The best of a billion is almost surely better than the best of a million.

Wainer, Howard. 2015. Truth or truthiness: Distinguishing fact from fiction by learning to think like a data scientist. New York: Cambridge University Press.


Let's say, you have won a lottery and you can choose between one of two prizes. You can opt for either:
 
1.$10,000 every day for a month, or
2.One penny on the first day of the month, two on the second, four on the third, and continued doubling every day thereafter for the entire month.
 
Which option would you prefer?
 
Some back-of-the envelope calculations show that after ten days option (1) has already yielded $100,000, whereas option (2) only yielded $10.23. The choice seems clear, but we continue with some more arithmetic and after twenty days (1) has ballooned up to $200,000, and option (2) has yielded $10,485.75. Is there any way that over the remainder of the month the tortoise of option (2) can possibly overtake the hare of option (1)?
 
Quietly, however, even after twenty days the exponential momentum has become inexorable, for by day twenty-one it is $21,971, by day twenty-two it is $41,943, and so by day twenty-five, even though option (1)has reached its laudable, but linear, total of $250,000, option (2) has passed it, reaching $335,544 and is sprinting away toward the end-of- the-month finish line.
 
If the month was a non–leap year February, option (2) would yield $2,684,354, almost ten times option (1)'s total.

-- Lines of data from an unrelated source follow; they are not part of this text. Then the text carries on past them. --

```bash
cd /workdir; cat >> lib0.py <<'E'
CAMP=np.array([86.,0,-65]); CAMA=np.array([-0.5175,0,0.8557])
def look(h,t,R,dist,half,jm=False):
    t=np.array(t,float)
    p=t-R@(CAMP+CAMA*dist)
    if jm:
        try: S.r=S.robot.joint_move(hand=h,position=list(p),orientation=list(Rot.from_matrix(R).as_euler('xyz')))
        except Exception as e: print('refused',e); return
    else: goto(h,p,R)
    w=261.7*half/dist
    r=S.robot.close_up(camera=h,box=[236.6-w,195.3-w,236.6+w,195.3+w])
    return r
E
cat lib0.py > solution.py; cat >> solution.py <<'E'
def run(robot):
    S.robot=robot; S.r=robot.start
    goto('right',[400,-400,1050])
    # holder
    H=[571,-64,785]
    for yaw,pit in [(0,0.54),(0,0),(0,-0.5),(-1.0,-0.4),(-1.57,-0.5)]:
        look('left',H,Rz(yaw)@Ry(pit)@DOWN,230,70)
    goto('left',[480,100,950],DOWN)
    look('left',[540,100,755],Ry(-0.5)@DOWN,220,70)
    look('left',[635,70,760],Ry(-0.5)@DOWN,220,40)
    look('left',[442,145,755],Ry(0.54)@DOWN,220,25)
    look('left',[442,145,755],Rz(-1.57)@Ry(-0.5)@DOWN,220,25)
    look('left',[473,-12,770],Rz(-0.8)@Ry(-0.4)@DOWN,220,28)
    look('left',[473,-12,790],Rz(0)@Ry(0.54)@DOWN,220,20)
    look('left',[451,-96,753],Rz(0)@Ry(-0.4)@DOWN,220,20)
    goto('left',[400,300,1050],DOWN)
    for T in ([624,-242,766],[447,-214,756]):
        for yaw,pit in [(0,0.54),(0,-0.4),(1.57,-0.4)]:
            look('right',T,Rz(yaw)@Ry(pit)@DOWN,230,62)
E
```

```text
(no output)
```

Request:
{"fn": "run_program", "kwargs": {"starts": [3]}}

But with the single extra day of a leap year it would double to $5,368,709. And, if you were fortu- nate enough to have the month chosen being one lasting thirty-one days, the penny-a-day doubling would have accumulated to $21,474,836.47; almost seventy times the penurious $10,000/day’s total.
 
As we can now see, the decision of which option to choose is not even close. Yet, even though the choice of option (2) was a slam dunk, how many of us could have foreseen it?
 
Compound interest yields exponential growth, so financial planners emphasize the importance of starting to save for retirement as early as possible. And yet the result of the exponential growth yielded by com- pound interest is hard to grasp, deep in one’s soul. To aid our intuition a variety of rules of thumb have been developed. One of the best known, and the oldest, is the "Rule of 72," described in detail by Luca Pacioli (1445–1514) in 1494.
 
In brief, the Rule of 72 gives a good approximation as to how long it will take for your money to double at any given compound interest rate. The doubling time is derived by dividing the interest rate into seventy-two. So at 6 percent your money will double in twelve years, at 9 percent in eight years, and so forth. Although this approximation is easy to compute in your head, it is surprisingly accurate (see Figure 1.1).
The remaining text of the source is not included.